TELCO looks and behaves like a global car company. Ranbaxy looks and behaves like a global drugs company. Infosys, Wipro & TCS look and behave like Global Software Companies. Indian Banks need to do the same.
A global bank has to have a modern framework on handling credit risk. It does not mechanically use ratings from credit rating agencies. It uses models for evaluating credit risk. It does marking to market of the loan/bond portfolio, based on a prospective view of the NPV of the assets. It routinely buys/sells components of the credit portfolio. It intensively uses credit derivatives. None of these features are found in Indian banks today. These are skills and practices that Indian Banks will need to think about to become global.
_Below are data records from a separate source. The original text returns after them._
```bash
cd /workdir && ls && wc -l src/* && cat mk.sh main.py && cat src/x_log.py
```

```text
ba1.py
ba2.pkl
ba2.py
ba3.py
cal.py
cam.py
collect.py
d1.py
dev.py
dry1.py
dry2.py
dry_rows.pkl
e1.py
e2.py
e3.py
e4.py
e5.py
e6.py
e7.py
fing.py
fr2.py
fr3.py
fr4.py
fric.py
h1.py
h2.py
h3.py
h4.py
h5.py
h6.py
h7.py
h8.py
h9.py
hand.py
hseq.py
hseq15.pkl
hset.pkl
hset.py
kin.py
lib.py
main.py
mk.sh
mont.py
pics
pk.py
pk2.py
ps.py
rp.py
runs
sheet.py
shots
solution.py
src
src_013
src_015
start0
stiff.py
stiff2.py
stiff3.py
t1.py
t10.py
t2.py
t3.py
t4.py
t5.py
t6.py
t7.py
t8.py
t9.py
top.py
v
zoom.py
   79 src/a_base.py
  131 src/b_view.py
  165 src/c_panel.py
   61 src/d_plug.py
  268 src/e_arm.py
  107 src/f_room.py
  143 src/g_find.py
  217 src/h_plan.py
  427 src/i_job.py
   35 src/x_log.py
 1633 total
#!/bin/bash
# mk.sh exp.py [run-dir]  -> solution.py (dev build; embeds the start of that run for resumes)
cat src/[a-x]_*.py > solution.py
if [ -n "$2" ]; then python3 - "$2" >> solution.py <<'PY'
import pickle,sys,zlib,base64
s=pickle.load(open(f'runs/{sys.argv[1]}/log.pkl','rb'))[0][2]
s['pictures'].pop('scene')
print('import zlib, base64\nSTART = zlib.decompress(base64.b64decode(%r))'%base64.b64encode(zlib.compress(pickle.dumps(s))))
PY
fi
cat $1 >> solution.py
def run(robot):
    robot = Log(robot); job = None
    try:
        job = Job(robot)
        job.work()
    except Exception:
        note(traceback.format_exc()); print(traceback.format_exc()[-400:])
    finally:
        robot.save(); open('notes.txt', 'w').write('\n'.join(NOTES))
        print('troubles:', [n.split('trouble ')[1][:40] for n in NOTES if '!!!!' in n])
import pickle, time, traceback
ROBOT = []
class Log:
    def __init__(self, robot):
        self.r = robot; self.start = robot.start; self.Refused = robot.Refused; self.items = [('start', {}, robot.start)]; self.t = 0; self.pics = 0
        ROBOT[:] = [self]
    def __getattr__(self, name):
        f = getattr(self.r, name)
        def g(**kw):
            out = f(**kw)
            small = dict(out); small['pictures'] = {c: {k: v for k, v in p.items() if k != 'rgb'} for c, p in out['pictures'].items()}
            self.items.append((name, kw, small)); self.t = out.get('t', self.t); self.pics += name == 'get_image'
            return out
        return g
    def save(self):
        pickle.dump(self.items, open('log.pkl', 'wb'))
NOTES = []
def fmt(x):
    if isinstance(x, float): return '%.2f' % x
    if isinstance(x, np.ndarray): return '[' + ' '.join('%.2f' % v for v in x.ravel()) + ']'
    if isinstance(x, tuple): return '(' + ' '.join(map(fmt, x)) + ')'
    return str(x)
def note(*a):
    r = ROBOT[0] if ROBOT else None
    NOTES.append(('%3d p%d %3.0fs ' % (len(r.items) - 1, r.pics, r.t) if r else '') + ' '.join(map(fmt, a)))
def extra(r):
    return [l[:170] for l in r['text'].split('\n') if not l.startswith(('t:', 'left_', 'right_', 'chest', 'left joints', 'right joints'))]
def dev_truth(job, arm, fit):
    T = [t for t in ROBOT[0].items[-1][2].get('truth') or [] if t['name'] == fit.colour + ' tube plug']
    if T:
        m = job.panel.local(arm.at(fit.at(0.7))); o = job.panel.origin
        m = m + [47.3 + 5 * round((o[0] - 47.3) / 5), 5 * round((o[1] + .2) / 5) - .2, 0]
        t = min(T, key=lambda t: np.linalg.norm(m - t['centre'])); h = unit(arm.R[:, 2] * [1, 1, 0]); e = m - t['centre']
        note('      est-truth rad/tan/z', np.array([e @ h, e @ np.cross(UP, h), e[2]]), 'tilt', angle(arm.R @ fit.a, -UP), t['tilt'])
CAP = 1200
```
There is an interesting advertisement of a major global bank, which many of you may have seen. The message of this advertisement is important. In order to be successful, even a global bank has to be relevant to local needs. It should not only understand the local economy, its opportunities and challenges, but also be sensitive to its culture and customs. Indian Banks having global aspirations would need to do the same. That is indeed a daunting challenge. But before an attempt is made to understand the needs of the Western Economy or East Asia or the Gulf countries, we need to fully tap the emerging opportunities in our own country. Unless our banks effectively tap these opportunities, their aspirations for success abroad may be not realistic. Huge opportunities lie in agriculture, agri-businesses, small and medium enterprises, non farm activities and infrastructure. Public policies in the past sought to achieve growth in some of these sectors through directed credit. Perhaps, there was time in the past when profitable opportunities in such sectors were not obvious. I am told that the First Deputy Managing Director of IMF, Dr. Anne Krueger in her keynote address yesterday sounded a note of caution against directed credit. We are certainly not attempting to direct credit. My message is that there is potential and opportunity in a variety of sectors within our country. We need to be pro-active; we need to research and develop appropriate skill sets and systems to tap these opportunities. We must not always walk down the trodden path, we must sometimes take a road less travelled, while taking precautions to manage the risks.
Indian Banking has made a vital contribution to the nations development. It has progressively matured. It is a measure of its robustness that it is now looking outwards to realize its global aspirations. In this process, it will need to meet many difficult challenges. I have, however, no doubt that Indian Banks will meet these challenges successfully and atleast some of them be counted among global leaders in not too distant a future."